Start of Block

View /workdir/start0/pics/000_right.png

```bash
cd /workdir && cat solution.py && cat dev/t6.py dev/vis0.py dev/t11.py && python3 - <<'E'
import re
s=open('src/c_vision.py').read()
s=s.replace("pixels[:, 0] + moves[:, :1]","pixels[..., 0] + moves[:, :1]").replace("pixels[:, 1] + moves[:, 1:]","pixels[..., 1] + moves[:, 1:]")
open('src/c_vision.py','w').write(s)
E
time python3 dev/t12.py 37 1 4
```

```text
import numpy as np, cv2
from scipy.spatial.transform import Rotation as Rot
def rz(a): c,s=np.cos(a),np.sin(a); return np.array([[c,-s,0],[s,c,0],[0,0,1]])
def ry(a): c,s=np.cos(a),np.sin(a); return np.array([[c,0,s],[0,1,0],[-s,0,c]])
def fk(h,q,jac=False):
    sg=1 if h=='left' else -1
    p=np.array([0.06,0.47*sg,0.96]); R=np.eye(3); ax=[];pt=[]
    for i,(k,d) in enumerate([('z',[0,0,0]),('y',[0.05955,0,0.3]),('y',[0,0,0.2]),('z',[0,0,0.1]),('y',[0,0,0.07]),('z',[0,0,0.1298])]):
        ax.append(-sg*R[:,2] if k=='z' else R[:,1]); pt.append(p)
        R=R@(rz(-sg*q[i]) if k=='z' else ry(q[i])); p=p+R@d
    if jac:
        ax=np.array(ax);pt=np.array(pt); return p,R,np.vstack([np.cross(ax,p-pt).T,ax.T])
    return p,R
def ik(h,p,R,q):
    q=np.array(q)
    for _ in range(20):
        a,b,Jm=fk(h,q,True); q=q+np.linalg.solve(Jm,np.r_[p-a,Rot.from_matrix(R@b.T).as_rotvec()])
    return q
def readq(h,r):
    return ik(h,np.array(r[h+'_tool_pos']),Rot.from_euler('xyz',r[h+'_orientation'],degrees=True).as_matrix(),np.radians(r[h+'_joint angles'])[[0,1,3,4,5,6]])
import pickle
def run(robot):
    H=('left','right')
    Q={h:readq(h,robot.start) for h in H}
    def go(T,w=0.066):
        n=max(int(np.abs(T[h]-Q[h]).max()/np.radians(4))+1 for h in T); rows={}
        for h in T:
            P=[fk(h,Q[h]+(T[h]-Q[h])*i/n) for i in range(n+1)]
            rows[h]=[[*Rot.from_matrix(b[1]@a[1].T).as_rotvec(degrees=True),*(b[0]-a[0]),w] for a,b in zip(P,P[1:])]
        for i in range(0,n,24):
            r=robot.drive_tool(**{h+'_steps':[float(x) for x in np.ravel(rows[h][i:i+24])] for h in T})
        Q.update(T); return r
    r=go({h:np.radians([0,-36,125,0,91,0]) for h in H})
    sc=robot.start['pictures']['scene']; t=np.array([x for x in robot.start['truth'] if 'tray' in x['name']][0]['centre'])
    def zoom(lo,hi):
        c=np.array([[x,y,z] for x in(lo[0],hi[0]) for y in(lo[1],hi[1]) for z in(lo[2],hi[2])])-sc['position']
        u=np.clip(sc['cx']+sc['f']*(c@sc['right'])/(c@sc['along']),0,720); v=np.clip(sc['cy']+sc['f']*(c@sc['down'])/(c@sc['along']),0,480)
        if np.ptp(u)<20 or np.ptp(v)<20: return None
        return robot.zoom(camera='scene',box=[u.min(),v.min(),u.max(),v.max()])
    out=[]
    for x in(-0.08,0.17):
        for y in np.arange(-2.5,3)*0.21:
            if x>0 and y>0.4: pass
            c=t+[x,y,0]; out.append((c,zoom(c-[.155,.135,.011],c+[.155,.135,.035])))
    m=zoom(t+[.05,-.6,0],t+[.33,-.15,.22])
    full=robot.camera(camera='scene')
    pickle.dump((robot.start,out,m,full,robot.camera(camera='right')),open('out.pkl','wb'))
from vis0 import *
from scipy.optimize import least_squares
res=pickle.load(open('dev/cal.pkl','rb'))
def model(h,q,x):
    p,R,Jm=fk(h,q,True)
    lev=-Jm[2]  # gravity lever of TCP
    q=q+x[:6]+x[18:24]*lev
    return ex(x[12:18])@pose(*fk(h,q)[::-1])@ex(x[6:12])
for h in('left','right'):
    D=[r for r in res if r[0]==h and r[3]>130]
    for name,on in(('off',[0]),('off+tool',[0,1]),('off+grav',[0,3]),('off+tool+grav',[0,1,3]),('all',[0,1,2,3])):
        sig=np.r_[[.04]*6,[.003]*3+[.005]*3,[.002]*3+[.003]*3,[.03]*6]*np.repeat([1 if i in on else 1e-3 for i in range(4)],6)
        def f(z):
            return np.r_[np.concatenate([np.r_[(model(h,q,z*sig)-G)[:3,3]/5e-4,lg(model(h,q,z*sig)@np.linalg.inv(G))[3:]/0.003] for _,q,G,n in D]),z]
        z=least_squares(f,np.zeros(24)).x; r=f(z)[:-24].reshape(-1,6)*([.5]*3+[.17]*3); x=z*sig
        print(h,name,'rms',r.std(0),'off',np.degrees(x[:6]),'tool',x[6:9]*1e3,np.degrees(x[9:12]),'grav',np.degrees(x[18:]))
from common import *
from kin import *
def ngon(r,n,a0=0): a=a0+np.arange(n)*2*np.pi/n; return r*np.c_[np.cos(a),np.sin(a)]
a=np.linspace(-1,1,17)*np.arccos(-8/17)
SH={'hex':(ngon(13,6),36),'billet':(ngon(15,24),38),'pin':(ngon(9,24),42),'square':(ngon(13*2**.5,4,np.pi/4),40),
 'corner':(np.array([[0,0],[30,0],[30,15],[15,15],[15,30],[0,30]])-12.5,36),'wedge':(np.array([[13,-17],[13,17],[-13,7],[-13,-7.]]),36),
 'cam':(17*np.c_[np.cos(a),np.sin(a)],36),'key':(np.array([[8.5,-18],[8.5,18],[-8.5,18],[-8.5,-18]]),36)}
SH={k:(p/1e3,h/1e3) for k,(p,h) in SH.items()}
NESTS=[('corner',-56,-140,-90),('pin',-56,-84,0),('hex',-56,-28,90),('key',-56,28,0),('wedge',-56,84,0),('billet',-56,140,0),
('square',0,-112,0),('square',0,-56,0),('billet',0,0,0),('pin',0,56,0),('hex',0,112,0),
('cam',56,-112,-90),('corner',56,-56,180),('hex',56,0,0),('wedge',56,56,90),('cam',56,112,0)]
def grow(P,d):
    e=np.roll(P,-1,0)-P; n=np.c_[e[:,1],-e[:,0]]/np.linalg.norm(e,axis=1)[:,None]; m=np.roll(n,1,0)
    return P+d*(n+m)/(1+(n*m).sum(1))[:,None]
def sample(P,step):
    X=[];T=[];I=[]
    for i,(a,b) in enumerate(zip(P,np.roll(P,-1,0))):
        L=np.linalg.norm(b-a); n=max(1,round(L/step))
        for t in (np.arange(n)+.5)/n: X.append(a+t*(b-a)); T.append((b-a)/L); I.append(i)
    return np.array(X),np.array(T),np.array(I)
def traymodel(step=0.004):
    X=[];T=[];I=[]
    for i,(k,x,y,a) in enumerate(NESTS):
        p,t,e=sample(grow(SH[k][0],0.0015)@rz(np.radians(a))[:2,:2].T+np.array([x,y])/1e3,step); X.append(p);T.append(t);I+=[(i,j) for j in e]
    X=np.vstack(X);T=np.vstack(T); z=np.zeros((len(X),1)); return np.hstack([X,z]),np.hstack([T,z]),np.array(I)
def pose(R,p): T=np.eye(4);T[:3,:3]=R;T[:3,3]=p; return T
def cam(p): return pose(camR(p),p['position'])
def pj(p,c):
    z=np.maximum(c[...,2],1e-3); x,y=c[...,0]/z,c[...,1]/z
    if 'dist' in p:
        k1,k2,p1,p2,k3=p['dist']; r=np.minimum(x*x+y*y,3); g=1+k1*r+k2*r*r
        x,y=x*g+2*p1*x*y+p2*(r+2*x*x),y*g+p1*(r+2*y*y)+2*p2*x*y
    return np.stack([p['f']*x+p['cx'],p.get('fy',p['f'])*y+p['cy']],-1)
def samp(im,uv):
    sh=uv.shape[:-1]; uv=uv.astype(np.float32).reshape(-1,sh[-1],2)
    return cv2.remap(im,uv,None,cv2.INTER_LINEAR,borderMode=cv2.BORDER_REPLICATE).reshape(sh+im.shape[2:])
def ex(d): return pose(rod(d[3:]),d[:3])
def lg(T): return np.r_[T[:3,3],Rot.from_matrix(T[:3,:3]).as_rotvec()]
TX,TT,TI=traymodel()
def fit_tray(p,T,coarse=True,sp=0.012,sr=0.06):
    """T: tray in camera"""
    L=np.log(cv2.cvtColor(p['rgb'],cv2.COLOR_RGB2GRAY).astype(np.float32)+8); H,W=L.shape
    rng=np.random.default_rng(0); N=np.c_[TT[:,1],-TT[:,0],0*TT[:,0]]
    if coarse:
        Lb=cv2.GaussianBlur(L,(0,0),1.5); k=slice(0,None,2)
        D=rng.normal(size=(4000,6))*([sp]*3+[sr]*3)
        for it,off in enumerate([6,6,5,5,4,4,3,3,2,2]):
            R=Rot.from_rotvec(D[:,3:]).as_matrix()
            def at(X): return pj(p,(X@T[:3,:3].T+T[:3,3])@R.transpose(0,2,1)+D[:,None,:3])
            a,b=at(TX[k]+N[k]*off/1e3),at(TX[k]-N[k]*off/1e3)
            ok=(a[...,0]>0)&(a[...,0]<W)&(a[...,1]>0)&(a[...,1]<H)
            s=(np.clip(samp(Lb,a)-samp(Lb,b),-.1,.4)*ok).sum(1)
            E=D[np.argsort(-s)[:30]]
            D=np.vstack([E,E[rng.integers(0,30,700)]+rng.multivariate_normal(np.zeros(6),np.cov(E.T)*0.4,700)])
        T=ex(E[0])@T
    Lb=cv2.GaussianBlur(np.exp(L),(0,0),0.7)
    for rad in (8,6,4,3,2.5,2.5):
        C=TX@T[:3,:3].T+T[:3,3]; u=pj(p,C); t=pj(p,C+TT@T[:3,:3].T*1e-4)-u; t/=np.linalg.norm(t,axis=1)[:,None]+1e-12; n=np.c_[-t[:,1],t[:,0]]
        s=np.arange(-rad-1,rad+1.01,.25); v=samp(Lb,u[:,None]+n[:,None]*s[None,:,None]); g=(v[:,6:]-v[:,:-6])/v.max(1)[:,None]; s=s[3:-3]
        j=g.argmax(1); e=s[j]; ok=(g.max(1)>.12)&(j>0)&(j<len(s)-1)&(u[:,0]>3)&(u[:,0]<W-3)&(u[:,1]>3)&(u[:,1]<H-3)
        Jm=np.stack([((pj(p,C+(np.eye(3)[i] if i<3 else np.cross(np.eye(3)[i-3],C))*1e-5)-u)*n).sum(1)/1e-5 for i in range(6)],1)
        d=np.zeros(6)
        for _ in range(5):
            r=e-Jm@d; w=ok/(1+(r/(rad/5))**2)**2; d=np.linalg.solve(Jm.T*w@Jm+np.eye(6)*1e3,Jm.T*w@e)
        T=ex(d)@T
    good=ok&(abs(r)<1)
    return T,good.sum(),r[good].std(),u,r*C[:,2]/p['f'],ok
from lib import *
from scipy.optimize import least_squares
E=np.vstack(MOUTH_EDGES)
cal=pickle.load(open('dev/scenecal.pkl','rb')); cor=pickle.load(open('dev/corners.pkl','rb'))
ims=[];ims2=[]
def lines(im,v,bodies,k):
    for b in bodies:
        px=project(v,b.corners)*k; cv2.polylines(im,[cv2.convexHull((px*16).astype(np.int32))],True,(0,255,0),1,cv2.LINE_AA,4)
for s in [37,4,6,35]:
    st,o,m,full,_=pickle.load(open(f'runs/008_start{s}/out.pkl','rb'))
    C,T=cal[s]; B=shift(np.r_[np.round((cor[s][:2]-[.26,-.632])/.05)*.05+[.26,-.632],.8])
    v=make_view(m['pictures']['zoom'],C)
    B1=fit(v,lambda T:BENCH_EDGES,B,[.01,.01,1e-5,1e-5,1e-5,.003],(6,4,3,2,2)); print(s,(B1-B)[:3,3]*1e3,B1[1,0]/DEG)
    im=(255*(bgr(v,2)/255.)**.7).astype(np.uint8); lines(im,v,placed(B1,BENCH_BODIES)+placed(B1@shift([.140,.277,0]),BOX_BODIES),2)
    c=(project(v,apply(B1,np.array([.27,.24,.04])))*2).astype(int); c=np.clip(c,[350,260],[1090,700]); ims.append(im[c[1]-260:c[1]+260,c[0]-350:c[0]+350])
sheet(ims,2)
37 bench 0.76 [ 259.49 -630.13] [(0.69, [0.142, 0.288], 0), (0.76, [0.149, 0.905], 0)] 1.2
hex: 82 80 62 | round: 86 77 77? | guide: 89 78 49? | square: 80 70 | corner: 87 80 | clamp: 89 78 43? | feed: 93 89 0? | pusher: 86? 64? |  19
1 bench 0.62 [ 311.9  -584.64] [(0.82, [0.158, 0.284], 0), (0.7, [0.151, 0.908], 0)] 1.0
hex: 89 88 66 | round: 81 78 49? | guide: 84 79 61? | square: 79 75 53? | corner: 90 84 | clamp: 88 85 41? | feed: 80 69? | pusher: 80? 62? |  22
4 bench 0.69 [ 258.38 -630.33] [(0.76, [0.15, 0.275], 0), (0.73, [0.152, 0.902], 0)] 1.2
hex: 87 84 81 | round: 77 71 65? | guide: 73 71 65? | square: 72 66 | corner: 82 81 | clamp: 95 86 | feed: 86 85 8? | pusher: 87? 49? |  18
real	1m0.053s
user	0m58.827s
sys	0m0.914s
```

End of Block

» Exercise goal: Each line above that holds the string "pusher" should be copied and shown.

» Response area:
hex: 82 80 62 | round: 86 77 77? | guide: 89 78 49? | square: 80 70 | corner: 87 80 | clamp: 89 78 43? | feed: 93 89 0? | pusher: 86? 64? |  19
hex: 89 88 66 | round: 81 78 49? | guide: 84 79 61? | square: 79 75 53? | corner: 90 84 | clamp: 88 85 41? | feed: 80 69? | pusher: 80? 62? |  22
hex: 87 84 81 | round: 77 71 65? | guide: 73 71 65? | square: 72 66 | corner: 82 81 | clamp: 95 86 | feed: 86 85 8? | pusher: 87? 49? |  18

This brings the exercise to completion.